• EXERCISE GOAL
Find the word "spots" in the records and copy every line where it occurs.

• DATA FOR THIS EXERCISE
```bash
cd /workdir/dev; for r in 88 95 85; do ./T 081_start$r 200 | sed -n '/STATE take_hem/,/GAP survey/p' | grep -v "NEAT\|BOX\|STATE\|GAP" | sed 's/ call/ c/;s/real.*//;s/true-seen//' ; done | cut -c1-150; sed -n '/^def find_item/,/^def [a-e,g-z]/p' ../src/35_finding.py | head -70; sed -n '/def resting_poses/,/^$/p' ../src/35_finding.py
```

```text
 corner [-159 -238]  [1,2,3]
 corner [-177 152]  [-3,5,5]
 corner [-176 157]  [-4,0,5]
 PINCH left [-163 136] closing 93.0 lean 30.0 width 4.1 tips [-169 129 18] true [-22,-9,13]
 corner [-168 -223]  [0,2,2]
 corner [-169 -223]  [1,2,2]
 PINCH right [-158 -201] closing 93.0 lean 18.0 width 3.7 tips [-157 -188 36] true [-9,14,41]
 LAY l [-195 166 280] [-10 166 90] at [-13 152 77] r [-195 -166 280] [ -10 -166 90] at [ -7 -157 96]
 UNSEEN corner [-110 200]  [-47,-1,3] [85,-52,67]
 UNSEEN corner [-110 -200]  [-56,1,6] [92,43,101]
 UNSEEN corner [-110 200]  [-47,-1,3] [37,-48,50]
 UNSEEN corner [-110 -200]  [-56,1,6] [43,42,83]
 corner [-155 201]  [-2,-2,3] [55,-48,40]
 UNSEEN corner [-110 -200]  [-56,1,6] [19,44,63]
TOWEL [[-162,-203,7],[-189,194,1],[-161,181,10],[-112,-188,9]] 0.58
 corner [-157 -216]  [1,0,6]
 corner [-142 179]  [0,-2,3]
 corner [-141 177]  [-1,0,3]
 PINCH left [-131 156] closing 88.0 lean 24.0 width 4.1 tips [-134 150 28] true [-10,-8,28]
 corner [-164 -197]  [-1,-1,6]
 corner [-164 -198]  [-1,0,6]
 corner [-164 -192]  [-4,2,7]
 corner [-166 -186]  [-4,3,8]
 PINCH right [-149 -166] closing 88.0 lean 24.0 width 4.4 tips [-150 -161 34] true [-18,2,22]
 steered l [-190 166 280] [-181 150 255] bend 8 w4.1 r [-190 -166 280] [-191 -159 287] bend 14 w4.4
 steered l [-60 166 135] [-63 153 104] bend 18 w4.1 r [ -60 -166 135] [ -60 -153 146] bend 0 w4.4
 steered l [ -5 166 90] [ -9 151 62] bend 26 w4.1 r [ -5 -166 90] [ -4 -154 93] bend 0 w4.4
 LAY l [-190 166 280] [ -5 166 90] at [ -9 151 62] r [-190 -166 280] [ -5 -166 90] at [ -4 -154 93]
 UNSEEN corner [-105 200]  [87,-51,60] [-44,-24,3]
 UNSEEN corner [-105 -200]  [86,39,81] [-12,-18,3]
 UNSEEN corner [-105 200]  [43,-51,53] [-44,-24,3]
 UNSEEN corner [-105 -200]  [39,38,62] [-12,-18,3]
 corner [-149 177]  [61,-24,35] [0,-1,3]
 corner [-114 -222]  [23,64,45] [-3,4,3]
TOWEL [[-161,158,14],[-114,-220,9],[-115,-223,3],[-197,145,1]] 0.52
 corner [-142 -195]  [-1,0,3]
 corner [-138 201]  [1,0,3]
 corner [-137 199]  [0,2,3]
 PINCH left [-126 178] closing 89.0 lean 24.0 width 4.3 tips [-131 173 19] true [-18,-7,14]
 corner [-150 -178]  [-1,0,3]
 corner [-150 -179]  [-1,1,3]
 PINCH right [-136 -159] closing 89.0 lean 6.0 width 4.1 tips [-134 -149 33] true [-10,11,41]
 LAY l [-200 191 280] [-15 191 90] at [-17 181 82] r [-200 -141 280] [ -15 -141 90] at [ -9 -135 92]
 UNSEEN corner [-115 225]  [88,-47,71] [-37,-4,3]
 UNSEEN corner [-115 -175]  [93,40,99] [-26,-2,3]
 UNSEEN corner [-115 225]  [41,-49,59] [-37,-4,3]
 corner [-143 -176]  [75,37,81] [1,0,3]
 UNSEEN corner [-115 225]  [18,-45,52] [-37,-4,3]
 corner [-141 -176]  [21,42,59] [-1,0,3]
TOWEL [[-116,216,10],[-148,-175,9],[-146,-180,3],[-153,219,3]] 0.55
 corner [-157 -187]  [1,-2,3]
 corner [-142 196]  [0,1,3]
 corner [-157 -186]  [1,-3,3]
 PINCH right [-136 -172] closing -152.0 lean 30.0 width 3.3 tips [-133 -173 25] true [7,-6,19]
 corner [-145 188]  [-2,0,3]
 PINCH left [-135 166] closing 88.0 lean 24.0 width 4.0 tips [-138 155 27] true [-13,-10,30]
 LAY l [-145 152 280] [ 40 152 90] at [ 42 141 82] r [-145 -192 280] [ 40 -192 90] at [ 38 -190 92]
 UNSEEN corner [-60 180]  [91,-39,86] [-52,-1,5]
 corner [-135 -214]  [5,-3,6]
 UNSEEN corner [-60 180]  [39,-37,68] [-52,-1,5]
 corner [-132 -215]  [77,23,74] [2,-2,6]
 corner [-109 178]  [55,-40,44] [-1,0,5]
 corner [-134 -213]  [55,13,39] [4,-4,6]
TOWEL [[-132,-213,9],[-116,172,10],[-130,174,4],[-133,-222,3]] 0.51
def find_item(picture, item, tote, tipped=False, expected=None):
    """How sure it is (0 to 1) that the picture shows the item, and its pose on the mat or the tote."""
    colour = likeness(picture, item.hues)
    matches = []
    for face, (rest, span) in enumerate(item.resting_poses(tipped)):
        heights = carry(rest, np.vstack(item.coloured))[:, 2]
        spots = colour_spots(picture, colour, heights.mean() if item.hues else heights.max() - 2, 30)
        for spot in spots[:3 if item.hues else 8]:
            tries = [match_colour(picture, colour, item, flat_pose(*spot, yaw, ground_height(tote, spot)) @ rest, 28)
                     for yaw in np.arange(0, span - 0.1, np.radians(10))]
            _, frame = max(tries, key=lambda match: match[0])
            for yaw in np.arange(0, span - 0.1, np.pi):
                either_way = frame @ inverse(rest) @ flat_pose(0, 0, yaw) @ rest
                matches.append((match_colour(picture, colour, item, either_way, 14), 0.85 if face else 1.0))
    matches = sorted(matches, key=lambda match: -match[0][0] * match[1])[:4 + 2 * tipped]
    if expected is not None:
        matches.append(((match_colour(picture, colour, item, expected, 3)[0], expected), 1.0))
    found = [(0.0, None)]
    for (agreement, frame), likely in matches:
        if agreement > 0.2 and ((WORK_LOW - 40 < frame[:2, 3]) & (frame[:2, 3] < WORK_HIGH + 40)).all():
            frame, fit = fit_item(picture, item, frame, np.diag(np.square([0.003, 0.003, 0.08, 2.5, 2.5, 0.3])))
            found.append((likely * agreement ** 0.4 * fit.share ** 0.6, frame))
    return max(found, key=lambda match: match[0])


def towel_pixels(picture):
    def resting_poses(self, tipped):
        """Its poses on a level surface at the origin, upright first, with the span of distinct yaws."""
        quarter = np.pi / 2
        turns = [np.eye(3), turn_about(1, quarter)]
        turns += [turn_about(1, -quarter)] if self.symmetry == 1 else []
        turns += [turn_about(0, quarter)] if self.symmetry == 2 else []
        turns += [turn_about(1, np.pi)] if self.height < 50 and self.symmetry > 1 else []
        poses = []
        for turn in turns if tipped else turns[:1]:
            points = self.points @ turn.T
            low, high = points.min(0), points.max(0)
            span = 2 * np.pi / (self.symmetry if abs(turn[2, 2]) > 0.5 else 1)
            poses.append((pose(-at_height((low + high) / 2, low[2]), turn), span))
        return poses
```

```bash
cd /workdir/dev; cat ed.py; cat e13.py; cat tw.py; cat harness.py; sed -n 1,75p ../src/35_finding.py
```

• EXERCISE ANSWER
        spots = colour_spots(picture, colour, heights.mean() if item.hues else heights.max() - 2, 30)
        for spot in spots[:3 if item.hues else 8]:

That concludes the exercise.